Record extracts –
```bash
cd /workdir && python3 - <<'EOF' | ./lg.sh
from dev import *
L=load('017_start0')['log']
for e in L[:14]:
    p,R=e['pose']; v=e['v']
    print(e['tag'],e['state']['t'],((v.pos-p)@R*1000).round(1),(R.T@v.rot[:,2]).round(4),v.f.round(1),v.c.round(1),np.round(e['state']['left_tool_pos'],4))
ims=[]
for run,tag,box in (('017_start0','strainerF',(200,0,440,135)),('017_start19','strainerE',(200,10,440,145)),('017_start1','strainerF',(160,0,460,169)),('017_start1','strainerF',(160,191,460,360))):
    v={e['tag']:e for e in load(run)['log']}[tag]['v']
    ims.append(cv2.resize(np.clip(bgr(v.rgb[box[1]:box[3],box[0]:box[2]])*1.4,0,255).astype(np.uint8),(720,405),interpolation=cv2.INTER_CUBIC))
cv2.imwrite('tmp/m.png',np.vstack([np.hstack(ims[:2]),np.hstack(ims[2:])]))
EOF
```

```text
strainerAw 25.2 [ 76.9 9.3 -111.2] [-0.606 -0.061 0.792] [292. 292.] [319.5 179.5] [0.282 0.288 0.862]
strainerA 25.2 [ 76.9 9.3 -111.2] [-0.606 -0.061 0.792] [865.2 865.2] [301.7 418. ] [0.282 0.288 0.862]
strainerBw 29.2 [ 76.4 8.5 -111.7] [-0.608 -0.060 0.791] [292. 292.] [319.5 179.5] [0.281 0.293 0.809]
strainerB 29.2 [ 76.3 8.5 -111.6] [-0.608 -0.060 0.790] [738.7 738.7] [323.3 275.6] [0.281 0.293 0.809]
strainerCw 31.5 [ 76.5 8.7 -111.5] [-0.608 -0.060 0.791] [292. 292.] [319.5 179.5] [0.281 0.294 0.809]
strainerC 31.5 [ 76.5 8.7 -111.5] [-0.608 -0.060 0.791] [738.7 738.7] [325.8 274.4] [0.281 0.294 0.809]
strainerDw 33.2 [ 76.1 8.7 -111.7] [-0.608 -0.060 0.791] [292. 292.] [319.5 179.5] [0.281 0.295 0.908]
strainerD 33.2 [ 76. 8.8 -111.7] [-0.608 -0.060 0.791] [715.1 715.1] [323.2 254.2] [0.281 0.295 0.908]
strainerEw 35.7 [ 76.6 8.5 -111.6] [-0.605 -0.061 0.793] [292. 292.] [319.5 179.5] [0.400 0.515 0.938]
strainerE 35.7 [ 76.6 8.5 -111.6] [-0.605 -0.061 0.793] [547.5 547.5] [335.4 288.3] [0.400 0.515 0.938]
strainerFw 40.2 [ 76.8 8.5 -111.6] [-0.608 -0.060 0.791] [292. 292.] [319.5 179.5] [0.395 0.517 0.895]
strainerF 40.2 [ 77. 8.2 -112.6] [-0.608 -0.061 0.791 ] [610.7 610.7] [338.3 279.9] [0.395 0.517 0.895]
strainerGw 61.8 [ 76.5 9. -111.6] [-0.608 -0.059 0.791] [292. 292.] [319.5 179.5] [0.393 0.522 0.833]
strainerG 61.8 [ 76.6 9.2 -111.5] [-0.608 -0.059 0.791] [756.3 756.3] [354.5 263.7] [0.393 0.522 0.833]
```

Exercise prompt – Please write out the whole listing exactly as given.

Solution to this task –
```bash
cd /workdir && python3 - <<'EOF' | ./lg.sh
from dev import *
L=load('017_start0')['log']
for e in L[:14]:
    p,R=e['pose']; v=e['v']
    print(e['tag'],e['state']['t'],((v.pos-p)@R*1000).round(1),(R.T@v.rot[:,2]).round(4),v.f.round(1),v.c.round(1),np.round(e['state']['left_tool_pos'],4))
ims=[]
for run,tag,box in (('017_start0','strainerF',(200,0,440,135)),('017_start19','strainerE',(200,10,440,145)),('017_start1','strainerF',(160,0,460,169)),('017_start1','strainerF',(160,191,460,360))):
    v={e['tag']:e for e in load(run)['log']}[tag]['v']
    ims.append(cv2.resize(np.clip(bgr(v.rgb[box[1]:box[3],box[0]:box[2]])*1.4,0,255).astype(np.uint8),(720,405),interpolation=cv2.INTER_CUBIC))
cv2.imwrite('tmp/m.png',np.vstack([np.hstack(ims[:2]),np.hstack(ims[2:])]))
EOF
```

```text
strainerAw 25.2 [ 76.9 9.3 -111.2] [-0.606 -0.061 0.792] [292. 292.] [319.5 179.5] [0.282 0.288 0.862]
strainerA 25.2 [ 76.9 9.3 -111.2] [-0.606 -0.061 0.792] [865.2 865.2] [301.7 418. ] [0.282 0.288 0.862]
strainerBw 29.2 [ 76.4 8.5 -111.7] [-0.608 -0.060 0.791] [292. 292.] [319.5 179.5] [0.281 0.293 0.809]
strainerB 29.2 [ 76.3 8.5 -111.6] [-0.608 -0.060 0.790] [738.7 738.7] [323.3 275.6] [0.281 0.293 0.809]
strainerCw 31.5 [ 76.5 8.7 -111.5] [-0.608 -0.060 0.791] [292. 292.] [319.5 179.5] [0.281 0.294 0.809]
strainerC 31.5 [ 76.5 8.7 -111.5] [-0.608 -0.060 0.791] [738.7 738.7] [325.8 274.4] [0.281 0.294 0.809]
strainerDw 33.2 [ 76.1 8.7 -111.7] [-0.608 -0.060 0.791] [292. 292.] [319.5 179.5] [0.281 0.295 0.908]
strainerD 33.2 [ 76. 8.8 -111.7] [-0.608 -0.060 0.791] [715.1 715.1] [323.2 254.2] [0.281 0.295 0.908]
strainerEw 35.7 [ 76.6 8.5 -111.6] [-0.605 -0.061 0.793] [292. 292.] [319.5 179.5] [0.400 0.515 0.938]
strainerE 35.7 [ 76.6 8.5 -111.6] [-0.605 -0.061 0.793] [547.5 547.5] [335.4 288.3] [0.400 0.515 0.938]
strainerFw 40.2 [ 76.8 8.5 -111.6] [-0.608 -0.060 0.791] [292. 292.] [319.5 179.5] [0.395 0.517 0.895]
strainerF 40.2 [ 77. 8.2 -112.6] [-0.608 -0.061 0.791 ] [610.7 610.7] [338.3 279.9] [0.395 0.517 0.895]
strainerGw 61.8 [ 76.5 9. -111.6] [-0.608 -0.059 0.791] [292. 292.] [319.5 179.5] [0.393 0.522 0.833]
strainerG 61.8 [ 76.6 9.2 -111.5] [-0.608 -0.059 0.791] [756.3 756.3] [354.5 263.7] [0.393 0.522 0.833]
```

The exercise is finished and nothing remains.